Анна Николаевна огорчённо смотрела ей вслед.
– Мам, чего тётя Маша обиделась? – вывела её из задумчивости Валя.
– Я неосторожно ляпнула про детей, больно ей сделала.
– А что – про детей?
– У неё вся семья в тридцать втором в голод погибла [33] . Родители, муж и двое детей. Она и уехала из родных мест сюда, не могла там оставаться. Но по сей день думает, будто она виновата, что выжила.
33
Вся семья в тридцать втором в голод погибла.
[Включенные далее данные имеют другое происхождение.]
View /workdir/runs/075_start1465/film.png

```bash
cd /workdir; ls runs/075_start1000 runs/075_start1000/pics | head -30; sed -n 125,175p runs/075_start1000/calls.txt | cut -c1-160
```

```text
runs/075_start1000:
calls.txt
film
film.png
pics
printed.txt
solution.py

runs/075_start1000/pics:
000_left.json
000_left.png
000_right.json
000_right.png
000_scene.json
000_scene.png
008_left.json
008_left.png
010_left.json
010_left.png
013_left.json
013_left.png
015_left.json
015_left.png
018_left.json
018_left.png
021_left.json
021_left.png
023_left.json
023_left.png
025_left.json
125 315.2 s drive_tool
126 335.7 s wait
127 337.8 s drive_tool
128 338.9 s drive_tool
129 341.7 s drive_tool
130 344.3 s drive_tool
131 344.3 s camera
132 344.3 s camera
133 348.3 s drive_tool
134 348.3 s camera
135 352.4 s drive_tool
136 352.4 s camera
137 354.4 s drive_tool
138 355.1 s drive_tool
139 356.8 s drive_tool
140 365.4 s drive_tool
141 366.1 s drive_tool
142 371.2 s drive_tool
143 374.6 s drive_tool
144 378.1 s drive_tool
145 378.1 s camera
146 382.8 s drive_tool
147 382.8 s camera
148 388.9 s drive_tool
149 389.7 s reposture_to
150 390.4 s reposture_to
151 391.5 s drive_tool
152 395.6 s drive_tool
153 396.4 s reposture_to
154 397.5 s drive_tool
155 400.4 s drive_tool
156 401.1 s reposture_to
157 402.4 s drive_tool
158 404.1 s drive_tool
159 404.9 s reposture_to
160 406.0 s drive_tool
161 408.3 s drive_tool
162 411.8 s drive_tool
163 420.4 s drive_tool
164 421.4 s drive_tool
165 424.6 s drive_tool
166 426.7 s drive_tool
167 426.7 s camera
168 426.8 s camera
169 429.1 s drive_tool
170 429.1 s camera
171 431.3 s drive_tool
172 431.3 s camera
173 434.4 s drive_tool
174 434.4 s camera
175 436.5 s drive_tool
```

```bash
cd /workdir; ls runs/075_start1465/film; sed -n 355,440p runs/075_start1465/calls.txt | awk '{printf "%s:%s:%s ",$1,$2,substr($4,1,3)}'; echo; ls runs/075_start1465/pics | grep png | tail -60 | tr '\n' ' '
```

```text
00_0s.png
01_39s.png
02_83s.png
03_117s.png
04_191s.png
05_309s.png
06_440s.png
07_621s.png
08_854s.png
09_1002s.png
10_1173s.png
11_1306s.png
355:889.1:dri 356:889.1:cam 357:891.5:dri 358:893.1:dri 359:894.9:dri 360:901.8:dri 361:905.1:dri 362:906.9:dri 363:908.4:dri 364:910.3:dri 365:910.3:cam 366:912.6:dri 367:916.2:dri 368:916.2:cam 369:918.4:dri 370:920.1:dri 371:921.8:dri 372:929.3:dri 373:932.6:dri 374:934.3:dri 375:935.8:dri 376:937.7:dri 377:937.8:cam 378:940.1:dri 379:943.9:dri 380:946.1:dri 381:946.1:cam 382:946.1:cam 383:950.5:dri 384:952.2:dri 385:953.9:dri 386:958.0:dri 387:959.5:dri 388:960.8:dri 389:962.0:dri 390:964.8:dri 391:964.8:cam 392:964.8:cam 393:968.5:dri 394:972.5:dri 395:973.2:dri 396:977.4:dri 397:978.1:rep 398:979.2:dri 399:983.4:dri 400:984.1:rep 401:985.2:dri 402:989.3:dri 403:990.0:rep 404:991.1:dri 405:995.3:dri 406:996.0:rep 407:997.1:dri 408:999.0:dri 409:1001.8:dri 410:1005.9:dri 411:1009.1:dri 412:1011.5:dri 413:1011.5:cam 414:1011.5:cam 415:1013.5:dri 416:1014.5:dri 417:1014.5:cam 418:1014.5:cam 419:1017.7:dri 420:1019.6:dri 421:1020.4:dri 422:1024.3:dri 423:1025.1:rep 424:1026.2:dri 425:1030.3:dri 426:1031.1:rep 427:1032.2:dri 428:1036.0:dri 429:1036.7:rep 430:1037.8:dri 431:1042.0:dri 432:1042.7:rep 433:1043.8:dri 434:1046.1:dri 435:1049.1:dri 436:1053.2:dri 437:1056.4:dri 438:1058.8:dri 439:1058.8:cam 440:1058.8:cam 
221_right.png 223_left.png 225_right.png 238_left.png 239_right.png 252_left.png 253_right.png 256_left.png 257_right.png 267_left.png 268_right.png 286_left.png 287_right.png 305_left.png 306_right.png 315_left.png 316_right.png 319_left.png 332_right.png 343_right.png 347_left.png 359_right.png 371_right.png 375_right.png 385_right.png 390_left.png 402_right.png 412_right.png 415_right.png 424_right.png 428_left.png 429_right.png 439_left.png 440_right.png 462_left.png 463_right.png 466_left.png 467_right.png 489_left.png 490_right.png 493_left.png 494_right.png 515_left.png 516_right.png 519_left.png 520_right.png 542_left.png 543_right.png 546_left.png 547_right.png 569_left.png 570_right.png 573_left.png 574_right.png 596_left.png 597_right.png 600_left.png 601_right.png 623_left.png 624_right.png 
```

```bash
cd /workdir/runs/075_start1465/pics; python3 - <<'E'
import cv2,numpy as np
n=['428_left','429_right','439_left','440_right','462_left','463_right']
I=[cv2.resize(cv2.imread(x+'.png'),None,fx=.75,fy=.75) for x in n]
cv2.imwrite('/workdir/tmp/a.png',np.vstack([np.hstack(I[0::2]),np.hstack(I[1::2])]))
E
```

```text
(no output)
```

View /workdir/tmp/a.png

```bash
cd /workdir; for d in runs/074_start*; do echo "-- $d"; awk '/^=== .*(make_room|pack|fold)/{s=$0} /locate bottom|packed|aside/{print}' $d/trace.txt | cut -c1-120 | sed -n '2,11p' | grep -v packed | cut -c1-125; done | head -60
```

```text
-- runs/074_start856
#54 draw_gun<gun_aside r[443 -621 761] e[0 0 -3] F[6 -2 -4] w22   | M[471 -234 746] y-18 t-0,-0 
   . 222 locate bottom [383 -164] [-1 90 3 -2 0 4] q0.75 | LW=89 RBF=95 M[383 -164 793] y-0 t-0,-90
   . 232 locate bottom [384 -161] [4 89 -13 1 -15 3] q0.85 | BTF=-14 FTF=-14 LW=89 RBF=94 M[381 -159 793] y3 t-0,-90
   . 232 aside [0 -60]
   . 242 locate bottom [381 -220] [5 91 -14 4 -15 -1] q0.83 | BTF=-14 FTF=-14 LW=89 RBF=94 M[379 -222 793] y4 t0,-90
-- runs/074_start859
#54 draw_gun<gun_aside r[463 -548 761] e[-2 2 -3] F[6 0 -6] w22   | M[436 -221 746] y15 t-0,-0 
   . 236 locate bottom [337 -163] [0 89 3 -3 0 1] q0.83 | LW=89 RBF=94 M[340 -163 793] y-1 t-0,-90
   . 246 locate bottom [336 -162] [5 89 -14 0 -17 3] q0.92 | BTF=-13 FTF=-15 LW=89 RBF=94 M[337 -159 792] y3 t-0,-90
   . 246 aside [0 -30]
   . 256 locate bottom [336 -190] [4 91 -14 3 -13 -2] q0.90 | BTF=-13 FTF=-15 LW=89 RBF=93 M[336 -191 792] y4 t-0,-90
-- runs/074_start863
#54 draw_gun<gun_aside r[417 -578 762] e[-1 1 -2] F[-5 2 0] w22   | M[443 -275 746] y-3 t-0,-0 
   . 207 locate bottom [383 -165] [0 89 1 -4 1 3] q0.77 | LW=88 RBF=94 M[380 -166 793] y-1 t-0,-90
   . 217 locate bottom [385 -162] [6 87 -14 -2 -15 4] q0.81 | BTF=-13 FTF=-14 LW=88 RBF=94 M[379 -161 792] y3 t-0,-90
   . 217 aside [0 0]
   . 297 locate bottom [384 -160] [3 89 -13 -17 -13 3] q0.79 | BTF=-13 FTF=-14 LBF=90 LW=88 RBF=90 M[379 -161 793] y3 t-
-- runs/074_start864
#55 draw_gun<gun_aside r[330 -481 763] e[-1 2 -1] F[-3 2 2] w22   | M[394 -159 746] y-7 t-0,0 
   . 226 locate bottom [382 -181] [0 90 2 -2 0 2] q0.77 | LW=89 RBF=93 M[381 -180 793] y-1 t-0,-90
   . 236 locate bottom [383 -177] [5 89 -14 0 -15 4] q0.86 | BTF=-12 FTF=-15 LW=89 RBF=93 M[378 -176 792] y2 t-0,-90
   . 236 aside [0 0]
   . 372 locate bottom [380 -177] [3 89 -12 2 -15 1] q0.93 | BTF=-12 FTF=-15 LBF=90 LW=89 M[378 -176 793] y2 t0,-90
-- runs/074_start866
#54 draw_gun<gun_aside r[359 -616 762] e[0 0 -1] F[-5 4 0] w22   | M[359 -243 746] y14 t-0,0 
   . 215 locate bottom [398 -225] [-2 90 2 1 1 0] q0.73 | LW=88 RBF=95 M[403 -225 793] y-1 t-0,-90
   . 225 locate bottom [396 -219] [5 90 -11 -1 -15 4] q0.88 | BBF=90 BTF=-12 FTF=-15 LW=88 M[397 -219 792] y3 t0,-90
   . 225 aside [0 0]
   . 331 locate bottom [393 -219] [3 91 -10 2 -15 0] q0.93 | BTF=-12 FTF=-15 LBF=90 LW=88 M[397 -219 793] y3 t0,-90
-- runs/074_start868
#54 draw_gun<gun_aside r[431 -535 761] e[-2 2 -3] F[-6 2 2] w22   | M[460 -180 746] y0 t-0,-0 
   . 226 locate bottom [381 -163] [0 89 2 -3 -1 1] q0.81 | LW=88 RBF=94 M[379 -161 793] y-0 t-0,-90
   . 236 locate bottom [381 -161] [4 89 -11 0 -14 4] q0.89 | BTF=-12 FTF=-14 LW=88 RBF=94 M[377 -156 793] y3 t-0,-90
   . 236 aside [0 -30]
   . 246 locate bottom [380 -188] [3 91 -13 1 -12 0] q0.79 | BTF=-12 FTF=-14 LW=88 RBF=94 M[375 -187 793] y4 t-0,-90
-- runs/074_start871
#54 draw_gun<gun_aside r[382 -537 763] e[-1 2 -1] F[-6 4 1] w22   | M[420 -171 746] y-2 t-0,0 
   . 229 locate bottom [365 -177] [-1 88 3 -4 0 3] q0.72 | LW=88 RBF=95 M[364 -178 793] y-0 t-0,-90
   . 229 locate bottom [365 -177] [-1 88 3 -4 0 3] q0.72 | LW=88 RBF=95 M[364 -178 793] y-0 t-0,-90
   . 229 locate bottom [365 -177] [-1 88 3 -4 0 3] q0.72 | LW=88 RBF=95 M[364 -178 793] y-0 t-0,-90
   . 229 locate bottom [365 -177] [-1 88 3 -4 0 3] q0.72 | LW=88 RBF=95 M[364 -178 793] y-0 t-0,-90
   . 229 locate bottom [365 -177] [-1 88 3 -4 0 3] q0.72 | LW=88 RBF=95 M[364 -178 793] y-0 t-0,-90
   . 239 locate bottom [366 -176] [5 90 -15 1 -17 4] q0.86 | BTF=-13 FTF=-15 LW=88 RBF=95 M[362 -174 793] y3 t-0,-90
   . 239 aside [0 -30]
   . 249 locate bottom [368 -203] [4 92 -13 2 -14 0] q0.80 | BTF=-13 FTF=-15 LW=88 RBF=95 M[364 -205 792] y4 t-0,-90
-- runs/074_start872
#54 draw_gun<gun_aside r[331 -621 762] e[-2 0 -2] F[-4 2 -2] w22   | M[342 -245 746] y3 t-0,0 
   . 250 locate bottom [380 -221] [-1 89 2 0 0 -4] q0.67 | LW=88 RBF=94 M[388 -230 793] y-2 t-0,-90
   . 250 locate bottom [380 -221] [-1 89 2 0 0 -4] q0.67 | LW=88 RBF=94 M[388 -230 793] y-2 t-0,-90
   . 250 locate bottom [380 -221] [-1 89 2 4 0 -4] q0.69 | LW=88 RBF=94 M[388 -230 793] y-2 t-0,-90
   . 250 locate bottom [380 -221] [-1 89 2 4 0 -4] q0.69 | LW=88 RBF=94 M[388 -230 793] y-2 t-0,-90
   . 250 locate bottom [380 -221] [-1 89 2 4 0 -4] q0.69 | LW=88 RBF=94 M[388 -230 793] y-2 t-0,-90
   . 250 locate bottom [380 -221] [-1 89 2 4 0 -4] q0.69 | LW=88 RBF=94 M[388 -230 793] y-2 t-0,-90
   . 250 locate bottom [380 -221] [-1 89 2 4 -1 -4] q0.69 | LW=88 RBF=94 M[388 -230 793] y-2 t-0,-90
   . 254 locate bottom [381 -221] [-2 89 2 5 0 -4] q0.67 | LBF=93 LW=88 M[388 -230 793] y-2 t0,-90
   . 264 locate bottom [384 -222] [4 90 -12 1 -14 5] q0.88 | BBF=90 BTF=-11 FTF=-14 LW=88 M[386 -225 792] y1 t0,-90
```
Во время страшного массового голода, охватившего многие районы СССР в 1932–1933 гг. (Украину, многие области Российской Федерации, включая Поволжье, Урал, Северный Кавказ, Черноземье, Западную Сибирь, а также Белоруссию и Казахстан), люди погибали не только семьями, но и целыми сёлами. Число погибших точно неизвестно до сих пор. У разных исследователей цифры сильно различаются и доходят до 7 млн чел.
– Я не знала… – Потрясённая Валя смотрела на мать полными слёз глазами. – Я и не задумывалась никогда… ну одна и одна.
– Вот видишь, а я, не подумав, ляпнула, хоть и знала. Ладно, Валюш, я ещё зайду к ней попозже. Пойдём домой. Надо решать, что делать будем.
На следующее утро Анна Николаевна отправилась в военный госпиталь в надежде что-то узнать об эвакуации и, может быть, помочь коллегам.
Госпиталь готовился срочно эвакуироваться; все, кто что-то узнавал, приносили вести – одну тревожнее другой. Раненых вывозят точно, а для других транспорта, говорят, нету… где наши войска и что будет – неизвестно… канонада из степи уже не слышна.